THE OPERATOR HELLINGER INTEGRAL AND SOME OF ITS APPLICATIONS

(Presented by Academician A. N. Kolmogorov on January 29, 1958)

1. Let \(H\) be a unitary space, and let \(H_1 \oplus H_2\) be some fixed orthogonal decomposition of it. To a linear operator \(A\), mapping \(H\) into \(H\), there corresponds the matrix

\[ A=\begin{pmatrix} A_{11} & A_{12}\\ A_{21} & A_{22} \end{pmatrix}, \tag{1} \]

where \(A_{ij}\) is an operator mapping \(H_j\) into \(H_i\), determined by the bilinear functional

\[ (A_{ij}f,g)=(Af,g)\qquad (f\in H_j,\ g\in H_i;\ i,j=1,2). \tag{2} \]

The operator \(A\) will be Hermitian if and only if \(A_{ij}=A_{ji}^{*}\). The operator \(A\) is nonnegative if and only if the operator \(A_{22}\) is nonnegative and the conditions

\[ |(A_{12}f,g)|^2\leq (A_{11}g,g)(A_{22}f,f) \qquad (g\in H_1,\ f\in H_2) \tag{3} \]

are fulfilled.

From condition (3) it follows that

\[ (A_{12}f,A_{12}f)\leq C(A_{22}f,f)\qquad (f\in H_2), \tag{4} \]

where \(C=\|A_{11}\|\).

Definition. A collection of operators \(A_{12}, A_{21}, A_{22}\), where \(A_{22}\) is a nonnegative operator in \(H_2\), \(A_{12}\) acts from \(H_2\) into \(H_1\), and \(A_{21}=A_{12}^{*}\), will be called a system of positive type (s.p.t.) if, for some constant \(C\), condition (4) is fulfilled. A system of positive type will be written in the form

\[ \mathfrak A= \begin{pmatrix} & A_{12}\\ A_{21} & A_{22} \end{pmatrix}. \tag{5} \]

If \(A_{12}, A_{21}, A_{22}\) are elements of the matrix (1) of an operator \(A\), then the system (5) will be denoted by \(\mathfrak A_A\). With a s.p.t. (5) we associate the operator \(\omega_{\mathfrak A}\), defined on \(R(A_{22}^{1/2})\) by the equalities

\[ z=A_{22}^{1/2}f,\qquad \omega_{\mathfrak A}z=A_{12}f \qquad (f\in H_2). \tag{6} \]

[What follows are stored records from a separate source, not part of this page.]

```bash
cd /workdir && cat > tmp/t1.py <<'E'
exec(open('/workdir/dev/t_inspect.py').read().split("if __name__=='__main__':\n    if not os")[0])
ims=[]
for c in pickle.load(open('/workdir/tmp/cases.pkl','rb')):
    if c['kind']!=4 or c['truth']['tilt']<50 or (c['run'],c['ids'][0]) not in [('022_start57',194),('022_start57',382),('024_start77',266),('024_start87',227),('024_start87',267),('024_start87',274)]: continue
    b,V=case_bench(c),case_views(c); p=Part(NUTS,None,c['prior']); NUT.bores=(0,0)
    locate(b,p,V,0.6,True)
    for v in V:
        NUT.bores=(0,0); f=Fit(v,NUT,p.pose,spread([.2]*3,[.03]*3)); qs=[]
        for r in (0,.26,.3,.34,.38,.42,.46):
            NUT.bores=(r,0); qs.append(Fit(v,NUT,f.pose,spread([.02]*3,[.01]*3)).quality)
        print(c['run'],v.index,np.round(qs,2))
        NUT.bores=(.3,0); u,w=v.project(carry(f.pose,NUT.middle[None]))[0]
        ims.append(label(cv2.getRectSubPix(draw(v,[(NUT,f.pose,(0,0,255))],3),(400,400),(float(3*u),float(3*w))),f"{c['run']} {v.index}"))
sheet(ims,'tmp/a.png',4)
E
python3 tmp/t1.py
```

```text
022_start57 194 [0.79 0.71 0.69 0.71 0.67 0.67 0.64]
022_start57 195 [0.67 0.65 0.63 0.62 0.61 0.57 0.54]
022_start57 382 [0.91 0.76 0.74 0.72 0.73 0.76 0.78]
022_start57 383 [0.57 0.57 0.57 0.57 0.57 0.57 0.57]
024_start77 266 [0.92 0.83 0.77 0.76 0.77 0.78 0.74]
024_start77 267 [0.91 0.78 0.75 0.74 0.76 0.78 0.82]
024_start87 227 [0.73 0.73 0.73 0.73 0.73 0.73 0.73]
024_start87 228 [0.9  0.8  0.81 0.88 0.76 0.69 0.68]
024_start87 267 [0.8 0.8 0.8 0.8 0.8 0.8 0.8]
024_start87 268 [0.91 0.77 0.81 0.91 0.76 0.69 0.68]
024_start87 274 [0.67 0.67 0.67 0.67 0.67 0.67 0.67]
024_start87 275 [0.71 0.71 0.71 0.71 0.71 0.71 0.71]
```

This operator is bounded and can be extended by continuity to the subspace \(\overline{R(A_{22}^{1/2})}\). The operator \(\omega_{\mathfrak A}\omega_{\mathfrak A}^{*}\), which we shall denote by \(\widehat{\mathfrak A}\), is a Hermitian operator in \(H_1\). (If \(A_{22}\) has a bounded inverse, then \(\widehat{\mathfrak A}=A_{12}A_{22}^{-1}A_{21}\).)

Theorem 1. In order that the operator \(A\) be nonnegative, it is necessary and sufficient that \(\mathfrak A_A\) be a s.p.t. and that the condition

\[ A_{11}\geq \widehat{\mathfrak A}_A \tag{7} \]

be fulfilled.

Corollary. The system \(\mathfrak A_A\) will be a s.p.t. if and only if the class of operators \(C\) satisfying the conditions

\[ C(H_2)=0,\qquad C\leq A. \tag{8} \]

is nonempty. In this class there is a maximal operator, which we shall denote by \(\widetilde A\). Obviously,

\[ \widetilde A= \begin{pmatrix} A_{11}-\mathfrak A_A & 0\\ 0 & 0 \end{pmatrix}. \tag{9} \]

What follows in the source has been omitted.